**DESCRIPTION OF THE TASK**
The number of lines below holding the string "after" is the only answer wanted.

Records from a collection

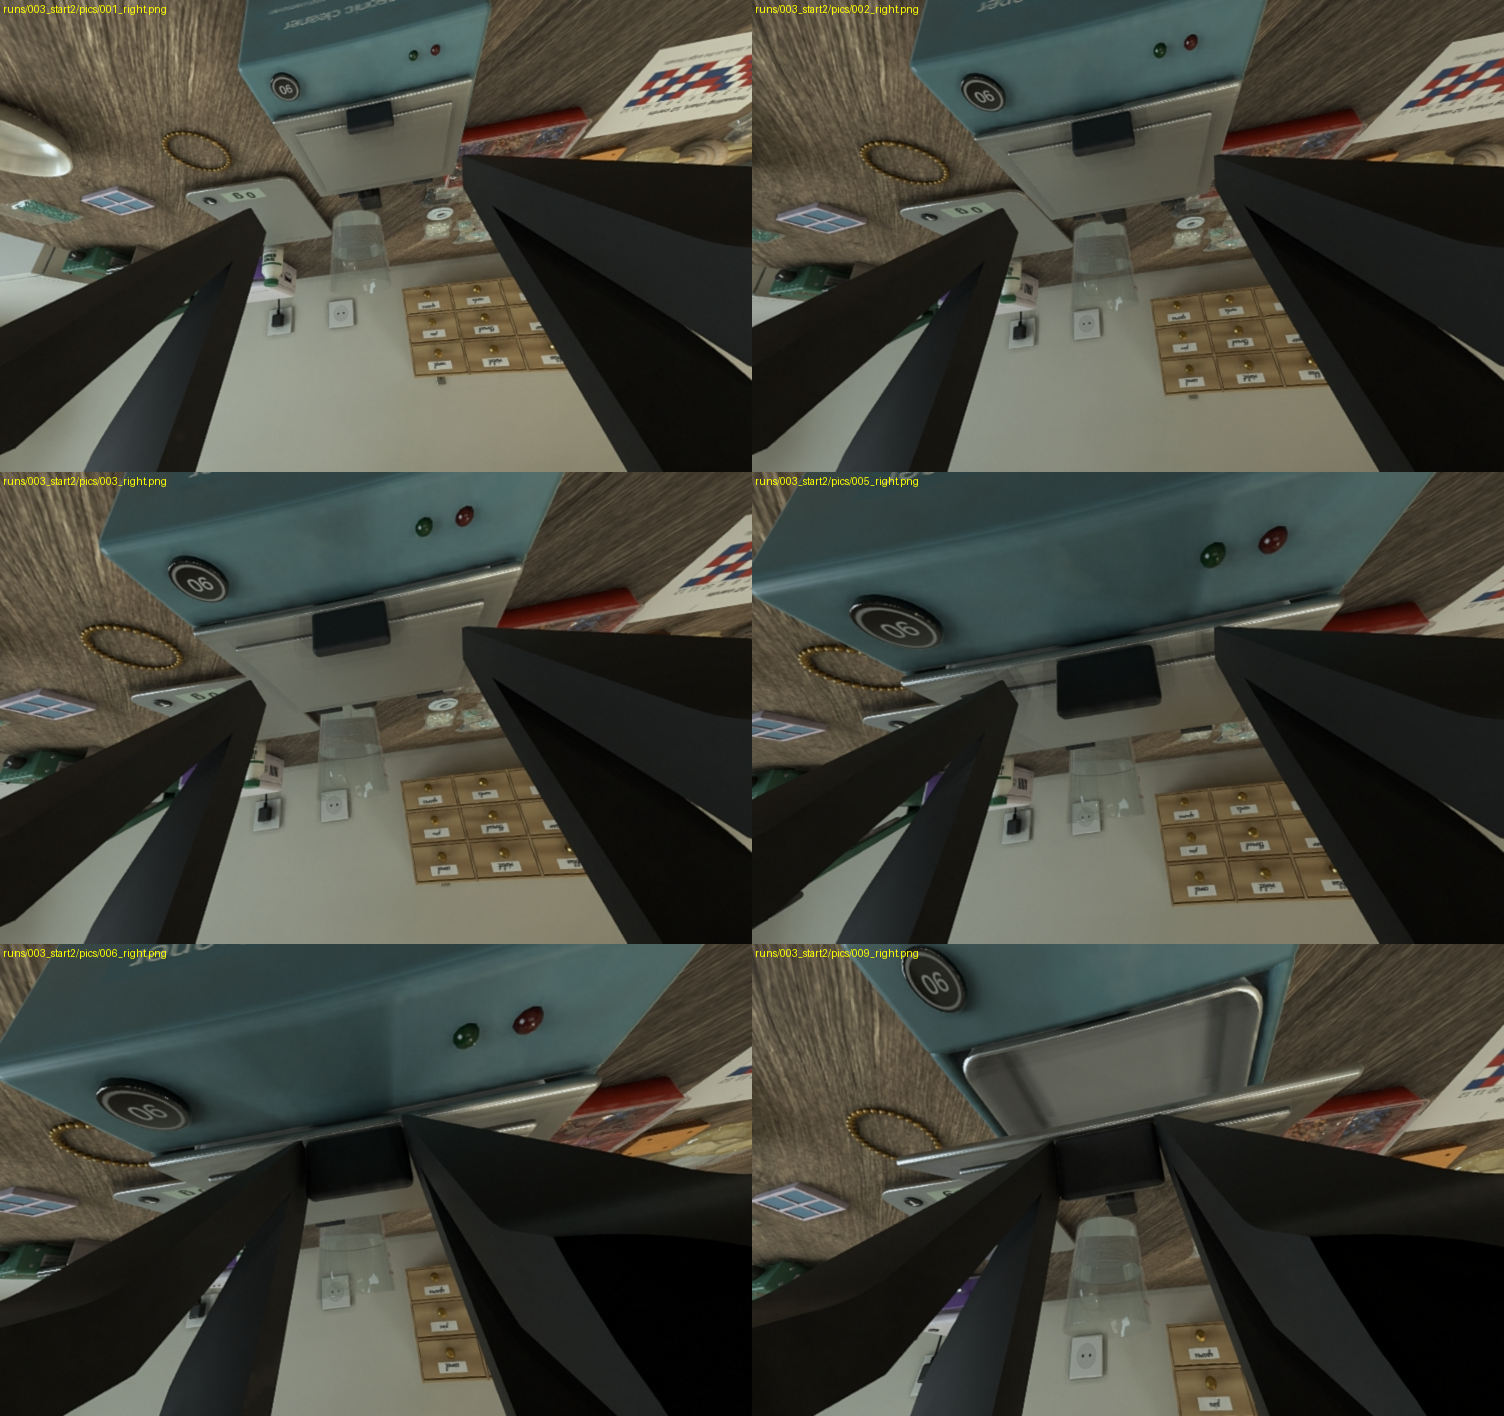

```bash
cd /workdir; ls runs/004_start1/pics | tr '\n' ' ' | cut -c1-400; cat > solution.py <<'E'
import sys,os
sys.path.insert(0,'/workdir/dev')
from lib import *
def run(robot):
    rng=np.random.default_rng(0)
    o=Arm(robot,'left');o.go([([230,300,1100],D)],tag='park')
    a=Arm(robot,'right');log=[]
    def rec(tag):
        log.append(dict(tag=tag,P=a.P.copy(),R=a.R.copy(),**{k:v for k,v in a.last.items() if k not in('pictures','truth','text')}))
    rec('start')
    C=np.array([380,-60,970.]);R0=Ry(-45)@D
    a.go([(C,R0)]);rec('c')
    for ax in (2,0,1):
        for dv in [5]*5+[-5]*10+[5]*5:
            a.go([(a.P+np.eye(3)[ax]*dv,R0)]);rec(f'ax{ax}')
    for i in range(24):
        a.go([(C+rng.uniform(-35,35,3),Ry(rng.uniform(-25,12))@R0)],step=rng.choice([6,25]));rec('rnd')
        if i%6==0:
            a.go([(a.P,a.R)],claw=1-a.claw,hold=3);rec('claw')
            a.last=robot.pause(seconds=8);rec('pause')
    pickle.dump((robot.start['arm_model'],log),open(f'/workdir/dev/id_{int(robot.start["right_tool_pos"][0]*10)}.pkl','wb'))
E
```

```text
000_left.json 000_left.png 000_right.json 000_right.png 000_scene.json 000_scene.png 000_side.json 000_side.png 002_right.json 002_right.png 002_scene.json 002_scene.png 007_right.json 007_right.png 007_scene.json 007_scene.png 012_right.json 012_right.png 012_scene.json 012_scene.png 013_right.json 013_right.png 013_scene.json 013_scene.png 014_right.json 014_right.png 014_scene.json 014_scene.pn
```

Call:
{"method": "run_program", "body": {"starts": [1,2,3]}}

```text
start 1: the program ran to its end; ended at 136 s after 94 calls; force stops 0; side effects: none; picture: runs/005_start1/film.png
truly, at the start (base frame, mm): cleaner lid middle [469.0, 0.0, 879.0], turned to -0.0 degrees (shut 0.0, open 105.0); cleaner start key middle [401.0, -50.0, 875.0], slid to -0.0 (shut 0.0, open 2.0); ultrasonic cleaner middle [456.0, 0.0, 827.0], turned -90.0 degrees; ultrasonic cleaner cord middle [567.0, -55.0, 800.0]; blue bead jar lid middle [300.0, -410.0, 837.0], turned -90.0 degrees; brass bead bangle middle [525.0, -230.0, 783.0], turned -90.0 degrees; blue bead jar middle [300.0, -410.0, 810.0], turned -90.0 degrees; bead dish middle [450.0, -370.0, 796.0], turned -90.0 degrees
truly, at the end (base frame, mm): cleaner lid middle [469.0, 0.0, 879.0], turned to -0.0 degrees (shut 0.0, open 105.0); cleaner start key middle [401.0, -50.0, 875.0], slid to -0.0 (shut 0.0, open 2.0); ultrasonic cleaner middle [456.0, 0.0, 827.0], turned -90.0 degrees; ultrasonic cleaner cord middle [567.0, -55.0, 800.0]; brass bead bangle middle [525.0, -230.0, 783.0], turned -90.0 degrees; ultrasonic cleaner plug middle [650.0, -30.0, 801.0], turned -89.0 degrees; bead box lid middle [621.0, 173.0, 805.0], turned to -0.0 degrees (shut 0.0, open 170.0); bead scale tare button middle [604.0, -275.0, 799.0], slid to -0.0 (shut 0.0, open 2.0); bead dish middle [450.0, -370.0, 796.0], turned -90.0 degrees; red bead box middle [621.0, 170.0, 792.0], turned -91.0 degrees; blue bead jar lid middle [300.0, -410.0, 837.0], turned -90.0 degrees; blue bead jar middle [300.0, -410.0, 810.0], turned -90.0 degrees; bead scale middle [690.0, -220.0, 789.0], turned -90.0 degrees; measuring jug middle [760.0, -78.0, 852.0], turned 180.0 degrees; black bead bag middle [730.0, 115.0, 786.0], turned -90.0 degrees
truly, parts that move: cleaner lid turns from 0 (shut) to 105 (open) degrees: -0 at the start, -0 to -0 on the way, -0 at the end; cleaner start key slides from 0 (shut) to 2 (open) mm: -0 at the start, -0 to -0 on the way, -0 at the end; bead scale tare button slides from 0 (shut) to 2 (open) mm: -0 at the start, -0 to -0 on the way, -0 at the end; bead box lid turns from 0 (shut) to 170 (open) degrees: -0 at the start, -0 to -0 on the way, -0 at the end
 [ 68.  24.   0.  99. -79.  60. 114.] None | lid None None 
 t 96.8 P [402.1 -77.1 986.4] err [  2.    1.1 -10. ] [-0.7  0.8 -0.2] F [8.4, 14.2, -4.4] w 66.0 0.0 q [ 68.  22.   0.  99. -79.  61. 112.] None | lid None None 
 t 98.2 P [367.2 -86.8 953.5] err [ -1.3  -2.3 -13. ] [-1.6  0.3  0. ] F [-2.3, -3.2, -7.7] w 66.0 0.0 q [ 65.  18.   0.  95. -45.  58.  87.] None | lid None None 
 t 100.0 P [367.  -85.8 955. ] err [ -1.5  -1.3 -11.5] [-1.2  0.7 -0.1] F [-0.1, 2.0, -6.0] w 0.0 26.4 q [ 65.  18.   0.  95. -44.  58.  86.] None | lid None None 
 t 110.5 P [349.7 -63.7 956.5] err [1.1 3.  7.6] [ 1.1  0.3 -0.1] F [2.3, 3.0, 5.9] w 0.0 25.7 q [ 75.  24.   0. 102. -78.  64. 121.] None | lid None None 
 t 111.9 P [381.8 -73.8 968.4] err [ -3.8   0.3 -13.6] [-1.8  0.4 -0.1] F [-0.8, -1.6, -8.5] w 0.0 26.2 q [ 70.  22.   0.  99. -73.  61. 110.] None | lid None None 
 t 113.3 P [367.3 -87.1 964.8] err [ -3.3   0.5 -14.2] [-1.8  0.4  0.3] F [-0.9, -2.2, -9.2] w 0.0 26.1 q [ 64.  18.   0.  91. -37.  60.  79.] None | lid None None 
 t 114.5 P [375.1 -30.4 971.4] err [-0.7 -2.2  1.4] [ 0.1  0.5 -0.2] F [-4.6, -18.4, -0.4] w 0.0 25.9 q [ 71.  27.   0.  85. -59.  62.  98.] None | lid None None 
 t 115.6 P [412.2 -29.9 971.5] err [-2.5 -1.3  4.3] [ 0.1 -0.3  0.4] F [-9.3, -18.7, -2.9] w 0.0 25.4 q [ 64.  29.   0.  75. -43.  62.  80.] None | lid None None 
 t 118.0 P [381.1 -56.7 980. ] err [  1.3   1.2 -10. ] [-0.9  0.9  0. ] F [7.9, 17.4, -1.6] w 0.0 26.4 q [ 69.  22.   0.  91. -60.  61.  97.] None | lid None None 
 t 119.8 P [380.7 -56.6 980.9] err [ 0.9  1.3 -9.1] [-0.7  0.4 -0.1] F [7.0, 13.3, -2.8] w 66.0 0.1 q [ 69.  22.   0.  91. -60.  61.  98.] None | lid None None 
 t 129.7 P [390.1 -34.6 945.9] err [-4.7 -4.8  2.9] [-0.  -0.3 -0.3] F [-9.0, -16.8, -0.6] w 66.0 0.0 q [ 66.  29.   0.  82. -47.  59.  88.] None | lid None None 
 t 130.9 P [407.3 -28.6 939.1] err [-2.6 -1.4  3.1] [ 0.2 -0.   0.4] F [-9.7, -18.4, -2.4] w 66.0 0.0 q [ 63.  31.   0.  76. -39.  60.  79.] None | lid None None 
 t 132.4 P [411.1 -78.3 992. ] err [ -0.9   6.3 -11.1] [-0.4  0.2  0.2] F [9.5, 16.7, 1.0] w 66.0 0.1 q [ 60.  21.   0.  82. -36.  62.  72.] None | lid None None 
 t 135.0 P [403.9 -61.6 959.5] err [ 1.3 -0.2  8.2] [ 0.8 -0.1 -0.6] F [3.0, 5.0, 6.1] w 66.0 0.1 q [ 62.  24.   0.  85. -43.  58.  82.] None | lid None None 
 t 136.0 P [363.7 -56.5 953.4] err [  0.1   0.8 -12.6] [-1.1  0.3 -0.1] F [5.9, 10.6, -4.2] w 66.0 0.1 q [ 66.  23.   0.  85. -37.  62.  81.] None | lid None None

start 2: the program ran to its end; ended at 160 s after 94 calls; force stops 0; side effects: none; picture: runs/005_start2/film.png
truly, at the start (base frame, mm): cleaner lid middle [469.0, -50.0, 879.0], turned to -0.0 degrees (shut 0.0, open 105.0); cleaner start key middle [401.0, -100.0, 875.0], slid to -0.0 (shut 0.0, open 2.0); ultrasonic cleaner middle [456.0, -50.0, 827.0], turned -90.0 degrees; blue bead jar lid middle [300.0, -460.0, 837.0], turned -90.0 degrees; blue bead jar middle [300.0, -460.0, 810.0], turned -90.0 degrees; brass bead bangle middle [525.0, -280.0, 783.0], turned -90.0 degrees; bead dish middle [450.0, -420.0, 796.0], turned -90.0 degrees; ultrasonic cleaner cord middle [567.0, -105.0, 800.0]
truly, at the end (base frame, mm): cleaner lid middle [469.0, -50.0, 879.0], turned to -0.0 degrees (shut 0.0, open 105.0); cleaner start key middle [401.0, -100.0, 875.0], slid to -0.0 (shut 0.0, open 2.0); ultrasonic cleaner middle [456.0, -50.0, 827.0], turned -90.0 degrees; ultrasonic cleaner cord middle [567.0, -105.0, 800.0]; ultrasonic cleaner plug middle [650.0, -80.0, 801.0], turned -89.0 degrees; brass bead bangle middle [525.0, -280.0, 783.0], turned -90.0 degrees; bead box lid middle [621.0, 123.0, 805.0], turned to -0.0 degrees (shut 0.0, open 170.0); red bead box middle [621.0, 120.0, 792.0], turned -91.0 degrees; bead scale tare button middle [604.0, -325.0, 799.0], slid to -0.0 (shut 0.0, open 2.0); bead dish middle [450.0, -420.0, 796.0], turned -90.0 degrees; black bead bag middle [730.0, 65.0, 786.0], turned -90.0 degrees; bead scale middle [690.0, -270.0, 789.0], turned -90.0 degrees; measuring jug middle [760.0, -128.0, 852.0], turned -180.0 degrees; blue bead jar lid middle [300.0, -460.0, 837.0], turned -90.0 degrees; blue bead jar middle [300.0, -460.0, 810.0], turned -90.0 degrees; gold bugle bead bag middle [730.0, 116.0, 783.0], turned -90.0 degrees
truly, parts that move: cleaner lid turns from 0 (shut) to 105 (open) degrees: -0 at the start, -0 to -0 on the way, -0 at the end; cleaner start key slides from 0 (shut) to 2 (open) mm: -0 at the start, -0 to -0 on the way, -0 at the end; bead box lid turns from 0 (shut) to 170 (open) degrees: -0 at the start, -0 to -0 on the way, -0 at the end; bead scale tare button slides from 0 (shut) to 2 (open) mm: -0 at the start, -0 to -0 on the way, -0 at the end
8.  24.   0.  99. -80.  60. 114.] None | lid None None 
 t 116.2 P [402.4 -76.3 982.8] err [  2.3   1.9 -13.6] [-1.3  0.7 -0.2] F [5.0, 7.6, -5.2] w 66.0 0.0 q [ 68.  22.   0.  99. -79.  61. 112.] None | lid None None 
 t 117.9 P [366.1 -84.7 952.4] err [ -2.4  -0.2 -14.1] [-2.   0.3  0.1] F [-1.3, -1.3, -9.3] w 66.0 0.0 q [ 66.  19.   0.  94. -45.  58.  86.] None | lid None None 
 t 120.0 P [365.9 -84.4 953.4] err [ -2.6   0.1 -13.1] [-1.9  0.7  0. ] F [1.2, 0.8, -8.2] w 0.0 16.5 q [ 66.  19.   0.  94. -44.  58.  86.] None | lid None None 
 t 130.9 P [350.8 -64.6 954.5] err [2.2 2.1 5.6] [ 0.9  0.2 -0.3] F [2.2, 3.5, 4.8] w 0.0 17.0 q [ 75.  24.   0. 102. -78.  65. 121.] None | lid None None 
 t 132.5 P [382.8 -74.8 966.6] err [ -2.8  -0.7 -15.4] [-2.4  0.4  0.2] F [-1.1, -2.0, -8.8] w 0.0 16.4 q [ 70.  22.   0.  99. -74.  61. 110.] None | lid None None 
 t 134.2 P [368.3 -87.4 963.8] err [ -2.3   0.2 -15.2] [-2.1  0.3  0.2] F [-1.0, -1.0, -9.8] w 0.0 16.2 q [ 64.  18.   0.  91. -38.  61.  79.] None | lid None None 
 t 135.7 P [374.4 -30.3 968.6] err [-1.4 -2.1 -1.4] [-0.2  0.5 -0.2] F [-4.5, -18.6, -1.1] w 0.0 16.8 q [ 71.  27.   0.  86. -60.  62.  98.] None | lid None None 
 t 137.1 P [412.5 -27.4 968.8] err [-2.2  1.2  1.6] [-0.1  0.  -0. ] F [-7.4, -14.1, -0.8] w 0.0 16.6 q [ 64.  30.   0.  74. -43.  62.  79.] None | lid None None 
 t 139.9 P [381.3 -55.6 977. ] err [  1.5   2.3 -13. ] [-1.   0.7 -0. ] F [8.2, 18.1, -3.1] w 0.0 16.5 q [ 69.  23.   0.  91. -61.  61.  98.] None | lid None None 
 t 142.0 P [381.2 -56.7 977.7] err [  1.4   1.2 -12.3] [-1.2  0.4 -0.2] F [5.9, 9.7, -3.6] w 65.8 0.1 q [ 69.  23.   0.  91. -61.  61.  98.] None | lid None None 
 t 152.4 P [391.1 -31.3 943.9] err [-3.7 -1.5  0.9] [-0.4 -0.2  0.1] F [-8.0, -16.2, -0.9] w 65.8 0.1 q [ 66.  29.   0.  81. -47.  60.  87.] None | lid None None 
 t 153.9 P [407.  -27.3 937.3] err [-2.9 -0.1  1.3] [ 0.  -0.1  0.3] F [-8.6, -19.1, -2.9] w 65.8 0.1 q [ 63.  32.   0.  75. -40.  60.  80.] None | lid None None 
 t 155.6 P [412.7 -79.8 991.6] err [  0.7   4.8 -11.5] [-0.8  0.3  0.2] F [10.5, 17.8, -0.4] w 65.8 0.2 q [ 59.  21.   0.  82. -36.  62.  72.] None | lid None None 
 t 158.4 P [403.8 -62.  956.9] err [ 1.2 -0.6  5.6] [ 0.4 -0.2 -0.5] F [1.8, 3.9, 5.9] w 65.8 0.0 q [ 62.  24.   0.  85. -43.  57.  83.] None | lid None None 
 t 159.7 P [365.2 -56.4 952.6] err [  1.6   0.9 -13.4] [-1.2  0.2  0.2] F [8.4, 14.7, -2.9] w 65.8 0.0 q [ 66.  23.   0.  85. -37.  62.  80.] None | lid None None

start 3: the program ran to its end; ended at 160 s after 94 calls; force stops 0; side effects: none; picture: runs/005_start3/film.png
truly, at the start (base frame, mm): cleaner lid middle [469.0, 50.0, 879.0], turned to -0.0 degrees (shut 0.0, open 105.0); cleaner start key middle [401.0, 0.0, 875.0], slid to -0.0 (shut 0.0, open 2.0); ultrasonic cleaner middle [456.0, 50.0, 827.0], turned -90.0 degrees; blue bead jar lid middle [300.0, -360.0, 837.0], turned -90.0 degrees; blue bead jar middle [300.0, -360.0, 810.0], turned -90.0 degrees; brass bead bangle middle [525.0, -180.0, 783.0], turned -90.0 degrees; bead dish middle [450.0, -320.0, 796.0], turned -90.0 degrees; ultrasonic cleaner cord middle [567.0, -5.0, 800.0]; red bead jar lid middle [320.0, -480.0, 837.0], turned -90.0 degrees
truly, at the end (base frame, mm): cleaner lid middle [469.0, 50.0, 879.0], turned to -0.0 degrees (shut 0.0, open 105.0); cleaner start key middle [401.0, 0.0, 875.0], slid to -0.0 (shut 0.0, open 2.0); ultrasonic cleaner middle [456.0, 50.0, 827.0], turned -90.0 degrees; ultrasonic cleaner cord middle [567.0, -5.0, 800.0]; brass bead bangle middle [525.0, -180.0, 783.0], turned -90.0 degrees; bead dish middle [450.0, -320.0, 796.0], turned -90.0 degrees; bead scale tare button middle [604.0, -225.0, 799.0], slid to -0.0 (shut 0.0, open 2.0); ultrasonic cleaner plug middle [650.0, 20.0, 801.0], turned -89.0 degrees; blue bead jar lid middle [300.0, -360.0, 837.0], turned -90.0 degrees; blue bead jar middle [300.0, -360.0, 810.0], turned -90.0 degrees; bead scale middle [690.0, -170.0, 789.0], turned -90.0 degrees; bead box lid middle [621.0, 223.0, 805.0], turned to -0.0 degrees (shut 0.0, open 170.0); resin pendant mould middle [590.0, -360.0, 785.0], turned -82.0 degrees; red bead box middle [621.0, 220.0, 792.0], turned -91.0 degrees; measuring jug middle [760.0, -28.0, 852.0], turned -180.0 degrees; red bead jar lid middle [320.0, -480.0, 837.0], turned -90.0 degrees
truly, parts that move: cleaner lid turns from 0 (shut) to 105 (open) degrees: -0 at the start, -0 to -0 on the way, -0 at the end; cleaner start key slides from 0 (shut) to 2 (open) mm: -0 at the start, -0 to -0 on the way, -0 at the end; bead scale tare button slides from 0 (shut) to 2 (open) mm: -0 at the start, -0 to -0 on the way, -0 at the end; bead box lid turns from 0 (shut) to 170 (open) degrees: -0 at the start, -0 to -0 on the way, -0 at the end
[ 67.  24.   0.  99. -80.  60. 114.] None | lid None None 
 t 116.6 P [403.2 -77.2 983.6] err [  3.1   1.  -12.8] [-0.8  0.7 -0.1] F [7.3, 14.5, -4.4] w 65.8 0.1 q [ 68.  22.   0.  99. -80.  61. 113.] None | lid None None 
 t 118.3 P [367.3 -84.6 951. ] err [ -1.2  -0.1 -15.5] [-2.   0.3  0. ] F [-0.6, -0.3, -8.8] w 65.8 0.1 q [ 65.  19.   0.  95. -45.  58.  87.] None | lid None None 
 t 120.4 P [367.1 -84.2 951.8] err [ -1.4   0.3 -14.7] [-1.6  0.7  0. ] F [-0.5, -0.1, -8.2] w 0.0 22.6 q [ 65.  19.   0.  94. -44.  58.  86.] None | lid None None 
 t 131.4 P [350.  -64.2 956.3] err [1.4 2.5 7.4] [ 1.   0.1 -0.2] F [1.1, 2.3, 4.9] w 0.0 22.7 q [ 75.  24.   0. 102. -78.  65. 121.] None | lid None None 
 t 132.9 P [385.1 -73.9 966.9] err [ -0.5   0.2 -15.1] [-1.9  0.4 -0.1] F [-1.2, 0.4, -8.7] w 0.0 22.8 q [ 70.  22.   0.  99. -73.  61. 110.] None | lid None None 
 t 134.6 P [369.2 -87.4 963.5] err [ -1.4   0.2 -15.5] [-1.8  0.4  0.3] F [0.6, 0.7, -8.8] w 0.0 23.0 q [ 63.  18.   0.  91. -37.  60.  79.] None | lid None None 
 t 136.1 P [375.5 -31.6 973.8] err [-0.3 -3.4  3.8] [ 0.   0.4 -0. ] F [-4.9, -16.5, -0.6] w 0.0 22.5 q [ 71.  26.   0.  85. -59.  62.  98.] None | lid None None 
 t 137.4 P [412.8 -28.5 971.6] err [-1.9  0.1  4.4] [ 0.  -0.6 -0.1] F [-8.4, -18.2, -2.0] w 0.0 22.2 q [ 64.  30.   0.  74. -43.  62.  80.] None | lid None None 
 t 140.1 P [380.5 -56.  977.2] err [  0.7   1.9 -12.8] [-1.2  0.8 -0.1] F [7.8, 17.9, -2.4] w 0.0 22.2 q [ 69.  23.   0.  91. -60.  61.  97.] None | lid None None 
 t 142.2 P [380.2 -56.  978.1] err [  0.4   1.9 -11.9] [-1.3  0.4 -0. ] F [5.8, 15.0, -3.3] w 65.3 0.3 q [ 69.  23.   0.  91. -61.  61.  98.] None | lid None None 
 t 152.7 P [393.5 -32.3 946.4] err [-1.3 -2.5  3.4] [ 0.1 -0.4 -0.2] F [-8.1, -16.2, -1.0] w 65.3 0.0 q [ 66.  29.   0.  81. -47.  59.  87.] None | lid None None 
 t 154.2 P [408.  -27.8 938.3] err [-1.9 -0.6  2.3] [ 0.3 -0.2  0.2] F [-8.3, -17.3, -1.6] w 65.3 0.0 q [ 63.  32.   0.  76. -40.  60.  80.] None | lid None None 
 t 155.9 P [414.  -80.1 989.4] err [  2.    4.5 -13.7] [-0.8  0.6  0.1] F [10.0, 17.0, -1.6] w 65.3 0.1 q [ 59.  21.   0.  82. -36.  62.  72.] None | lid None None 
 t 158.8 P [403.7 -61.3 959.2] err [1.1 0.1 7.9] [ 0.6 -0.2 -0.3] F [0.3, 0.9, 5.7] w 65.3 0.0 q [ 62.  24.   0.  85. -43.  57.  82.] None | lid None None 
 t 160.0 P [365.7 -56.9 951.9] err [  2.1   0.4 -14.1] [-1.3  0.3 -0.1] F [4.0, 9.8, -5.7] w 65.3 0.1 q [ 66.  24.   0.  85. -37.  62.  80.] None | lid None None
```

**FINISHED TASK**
3